Ayrıca Milli Eğitim Bakanlığı'mızın icraatları bununla da bitmiyor. MEB yetkilileri, 24 ay sürecek bir proje çerçevesinde 10 ders programının ve 80 ders kitabının da elden geçirileceğini belirtmişler. Ders kitaplarından cinsiyet eşitliğine aykırı bölümler çıkartılacakmış.

Toplumsal cinsiyet eşitliği, ders konusu olarak okutulmayacak fakat müfredatın içinde eritilerek verilecekmiş. Ders kitabı yazarları bu kriterler doğrultusunda eğitimden geçirilecekmiş. Yani konu o kadar acil ve elzem ki kızları erkekleri birbirine benzetmek için ders kitapları gözden geçirilecek hatta ders kitabı yazanlara eğitimler verilecekmiş. Meğerse eğitimle ilgili tek eksiğimiz buymuş! Teşekkür ederiz Nabi bey!

Filmde ne diyordu: "Bunları yeniden yazmaya var mısın?" Bu şekilde izleyici eski cümlelerin tam tersini söylemeye yönlendiriliyor. "Ayşe ekmek al, Ali sofra kur..." gibi . Fakat öyle kadının işini erkeğe, erkeğin işini kadına vererek cinsiyet eşitliği sağlanamaz.

Bu proje sahipleri iddialarında samimi iseler daha yapacak çok işleri var.
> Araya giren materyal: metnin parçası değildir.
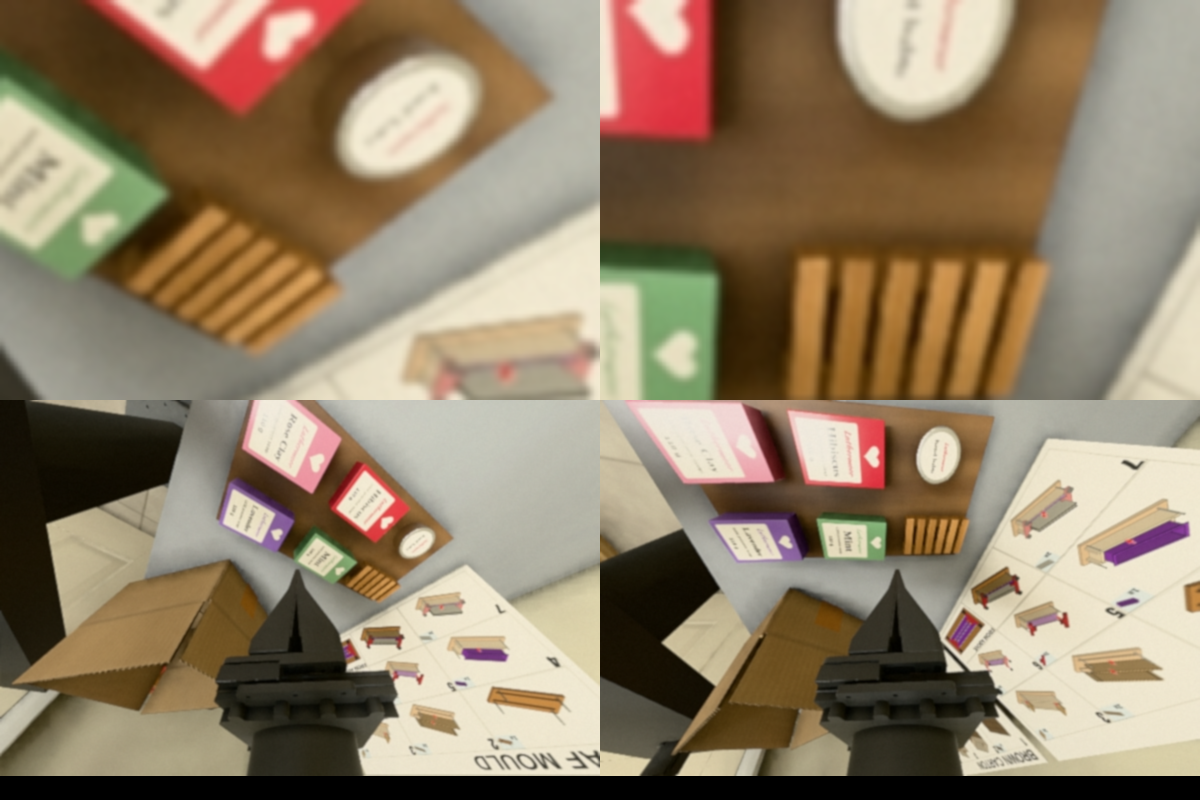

Mesela; kadınları askere alarak işe başlayabilirler. Kadınlar da erkekler kadar şehit olmadıkça eşitlik olmaz. Ayrıca inşaatlarda, ağır işlerde kadınlar da çalışmadıkça eşitlikten bahsedilemez. Kamyon şoförlerinin en az yarısı da kadın olmalı. Mümkün değil ama hadi diyelim bunları yaptılar fakat erkekler de çocuk doğurmadıkça gerçek bir eşitlikten bahsedemezler!

Ayrıca bir de küçük gibi görünen önemli mevzular var. Onlarla ilgili yetkililere örnek olsun diye birkaç cümle kurdum ben. Bunları da gözardı etmesinler bunlar da önemli. Yeni kamu spotunda bunları da kullansınlar:

Şeyda düğün masraflarını öde. Mehmet çeyizini al.

Belgin faturaları ve kirayı öde, Veysel ütü yap.

Fatma kocana gül al, Ferhat gül gelmezse trip at.

Emine eski kocana nafaka, tazminat öde. Kaya çocuklarını bak.

Hadi bakalım bunları da yapın. Bu proje güya kadınlar düşünülerek yapılmış gibi duruyor fakat aslında kadınların zararına bir çalışma.Nasıl olsa erkeklerin beden güçleri de kadınlardan fazla, ev işleri onları çok da yormaz, çabucak yapar bitirirler.

Kadınlar da ekmek parası peşinde koşup, fatura, düğün masrafı, nafaka, tazminat gibi ödemelerle uğraşıp dursunlar.

Cinsiyet eşitliği zırvası erkeklerden çok kadınları yorar. Çalışma hayatı kadınlar için çok yorucu. Bütün kadınları evin dışına ittiğinizde toplumun tüm düzeni bozulur.

Ayrıca fıtrat bozulduğunda kişilerin duygu durumları da bozulur. İlgi duydukları cins de değişir. Ondan sonra huzurdan, evlilikten, aileden bahsedemeyiz. Hepsi bir varmış bir yokmuş olur.